One of my favorite ideas from Buddhist psychology has always been the “near-enemy.” The idea of the “near-enemy” is that for every beneficial habit or more enlightened quality that we might develop in our mind, there is a devious, and highly intelligent version of confusion which tries to masquerade very closely as the positive trait.
For example, the near-enemy of metta or lovingkindness is not spite or malice, because those qualities are too clearly different from love. They are instead considered “far enemies,” easier to spot (not necessarily easier to transform, though). Instead, the near enemy to metta is conditional love, commodified care, affection which only enters into contractual obligations that begin with any form of the phrase “I love you if …” The “if,” usually means “if you conform exactly to my narrow view of comfort and security.”
The reason that the near enemy is such a potent teaching to contemplate is it gets right at the heart of our confusion. If we believe that inherently human beings are awake, compassionate, creative and smart, then how is it that delusions can survive in us at all? How does ignorance survive in the face of Buddha-nature? I hope this question has kept you up at night at least a little bit. It’s kept me up a lot.
The only answer I can come up with is this: confusion is NOT DUMB. Confusion is very smart. Ridiculously smart and sneaky. It knows how to co-opt the language of Wisdom, knows how to steal compassions logos and use them to its own advantage. That’s the only way delusion has a shot of avoiding Buddha-nature’s powerful gaze. To get smart and crafty.
What I’ve been toying around with is how the near-enemy works in the external world, outside the realm of personal psychology.

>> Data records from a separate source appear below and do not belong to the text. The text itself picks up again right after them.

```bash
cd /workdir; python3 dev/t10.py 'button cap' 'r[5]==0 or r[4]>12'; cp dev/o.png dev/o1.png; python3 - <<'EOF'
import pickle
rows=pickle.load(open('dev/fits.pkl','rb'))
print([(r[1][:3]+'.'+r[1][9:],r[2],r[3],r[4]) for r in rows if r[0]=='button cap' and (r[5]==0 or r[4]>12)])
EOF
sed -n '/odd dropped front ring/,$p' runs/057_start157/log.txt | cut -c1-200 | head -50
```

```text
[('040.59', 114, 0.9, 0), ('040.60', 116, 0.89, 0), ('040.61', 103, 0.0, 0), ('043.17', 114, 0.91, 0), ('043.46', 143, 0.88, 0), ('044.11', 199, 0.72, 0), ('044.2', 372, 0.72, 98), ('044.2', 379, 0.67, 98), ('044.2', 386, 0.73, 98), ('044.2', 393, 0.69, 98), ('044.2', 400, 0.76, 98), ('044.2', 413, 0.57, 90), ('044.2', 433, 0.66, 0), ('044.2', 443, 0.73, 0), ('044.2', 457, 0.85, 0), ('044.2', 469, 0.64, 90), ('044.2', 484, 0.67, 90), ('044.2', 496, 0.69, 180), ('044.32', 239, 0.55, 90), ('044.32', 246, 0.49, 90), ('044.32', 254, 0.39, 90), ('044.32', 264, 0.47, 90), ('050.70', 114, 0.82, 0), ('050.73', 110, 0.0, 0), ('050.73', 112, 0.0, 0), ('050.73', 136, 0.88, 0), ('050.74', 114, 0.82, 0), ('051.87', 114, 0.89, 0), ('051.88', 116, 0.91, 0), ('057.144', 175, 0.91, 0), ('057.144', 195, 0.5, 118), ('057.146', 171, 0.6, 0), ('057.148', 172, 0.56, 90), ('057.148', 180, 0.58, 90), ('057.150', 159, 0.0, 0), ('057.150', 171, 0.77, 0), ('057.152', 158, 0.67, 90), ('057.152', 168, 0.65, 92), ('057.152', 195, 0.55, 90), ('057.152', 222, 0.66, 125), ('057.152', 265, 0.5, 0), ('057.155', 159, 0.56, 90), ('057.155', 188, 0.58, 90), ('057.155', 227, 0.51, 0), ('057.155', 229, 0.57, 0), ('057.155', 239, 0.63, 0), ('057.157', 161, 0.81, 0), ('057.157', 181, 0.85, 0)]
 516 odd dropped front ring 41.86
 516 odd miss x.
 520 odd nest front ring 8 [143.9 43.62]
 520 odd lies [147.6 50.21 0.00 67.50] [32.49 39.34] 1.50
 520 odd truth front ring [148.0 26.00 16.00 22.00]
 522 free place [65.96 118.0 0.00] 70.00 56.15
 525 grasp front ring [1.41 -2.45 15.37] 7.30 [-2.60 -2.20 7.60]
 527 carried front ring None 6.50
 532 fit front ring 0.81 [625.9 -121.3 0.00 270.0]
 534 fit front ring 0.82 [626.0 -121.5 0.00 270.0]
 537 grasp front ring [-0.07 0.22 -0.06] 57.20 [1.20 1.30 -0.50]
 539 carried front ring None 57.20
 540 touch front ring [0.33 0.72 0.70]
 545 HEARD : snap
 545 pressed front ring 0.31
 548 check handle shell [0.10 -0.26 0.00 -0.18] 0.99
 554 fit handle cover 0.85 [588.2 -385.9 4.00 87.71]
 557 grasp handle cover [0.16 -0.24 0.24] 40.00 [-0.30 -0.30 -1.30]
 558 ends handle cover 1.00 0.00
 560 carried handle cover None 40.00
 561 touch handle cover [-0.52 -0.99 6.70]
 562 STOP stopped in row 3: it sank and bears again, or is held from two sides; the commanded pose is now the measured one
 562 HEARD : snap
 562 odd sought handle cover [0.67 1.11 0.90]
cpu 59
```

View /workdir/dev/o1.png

Here’s a good one: in the world of environmentalism, I’m starting to believe recycling is the near-enemy of true environmental action. I was first fully introduced to this argument in the seminal work Cradle to Cradle and now in the Back to the Sack project it has become clear that the plastics industry is incredibly supportive of recycling legislation over a more long term vision of the reduction of disposable culture.
In politics, Sarah Palin was the near-enemy of Hillary Clinton. That turned out not to be such a convincing one. Thank you Tina Fey for exposing that delusion.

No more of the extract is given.